For a long time, I was angry with God. I was resentful, frustrated, and desperate. God let me down and broke my heart, or so I thought. I felt like a broken tool, tossed to the side once I was of no use. God owed me an apology, or so I thought!
I disdainfully threw scripture in His face. In case you were wondering, my favourite Bible verse I used was John 6:67-68 – “So Jesus said to the twelve, “You do not want to leave also, do you?” Simon Peter answered Him, “Lord, to whom shall we go? You have words of eternal life.” In my peevishness, I left out the second part of verse 68, the part where Peter declared Jesus as the sent one who held the words of life.

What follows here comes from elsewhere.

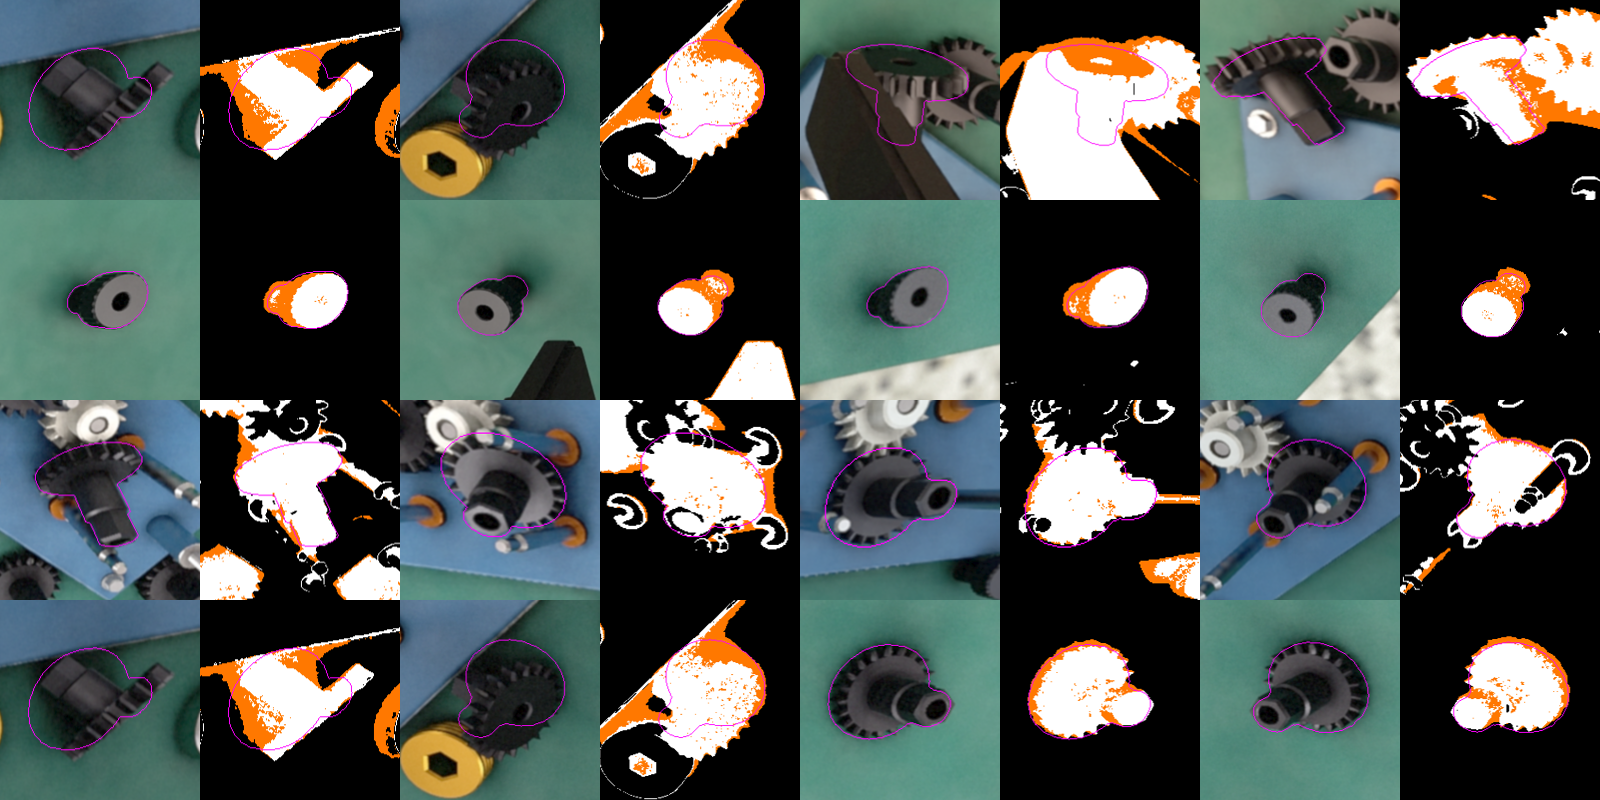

I burned my bridges behind me, leaving a promising career and family and friends to follow Him. And He abandoned me, or so I thought. In retaliation, I ignored Him. I refused to talk to Him. Don’t get me wrong; I still spoke about Him. I attended church and continued to serve Him. But I wasn’t talking to Him; I was mad at Him. I just wasn’t in the place to listen to reason.
In time, I came to my senses, realising I was in the wrong. God hadn’t abandoned me, and He hadn’t let me down. He hadn’t duped me. He told me from the very beginning that it would cost me everything if I were to follow Him. It would cost me my life. I had a vague idea of what I was in for when I signed on the dotted line. I was the one who needed to apologise.
I placed a false expectation upon God. No, let me rephrase that! God called me to work ‘with’ Him, and I performed ‘for’ Him instead. I expected working ‘for’ Him would give me a lasting sense of fulfilment. I missed the point entirely. God called me to work alongside Him. He never asked me to work for Him. For God, the whole point was our relationship, and that point has never changed!
When I came to my senses, I repented of my snotty attitude. God then had room to move in my life and bring restoration. As I co-laboured with Him, He spoke to and through me, transforming lives, including my own.
However, it took me a while to come to the following realisation. I never considered how God felt when I falsely accused Him of using me, only to abandon me. How cavalierly I treated God’s emotions! Yes, God has feelings. I encourage you to do a word study on God’s emotions. The Bible is full of examples.
Did God hold a grudge against me? No, I don’t believe so. Did He hope I would apologise when I realised I hurt His feelings? Yes, I know so.
I never apologised for accusing Him of being something that He never was. I never apologised to Him for stepping away from my intimate relationship with Him; I just asked Him to take me back.
And so, I sheepishly asked God to forgive me for the times I stepped back when I should have stepped forward when I was hurting and confused. Although I felt His forgiveness, I could sense the pain that I caused when I turned from pursuing intimacy with Him just because I was avoiding a challenging conversation I needed to have with Him.
In Ephesians 4:30, Paul urged his readers to “grieve not the Holy Spirit.” I like the way Eugene Peterson writes it in the Message translation. “Don’t grieve God. Don’t break his heart. His Holy Spirit, moving and breathing in you, is the most intimate part of your life, making you fit for himself. Don’t take such a gift for granted.”
Father God, please forgive us for causing Your heart pain when we hid from You rather than stepped toward You. Forgive us for bringing accusations against Your character and using Your word against You. Give us the courage to draw near Your heart when we don’t understand Your ways.
All Bible references are from the NASB 1995 version unless indicated otherwise.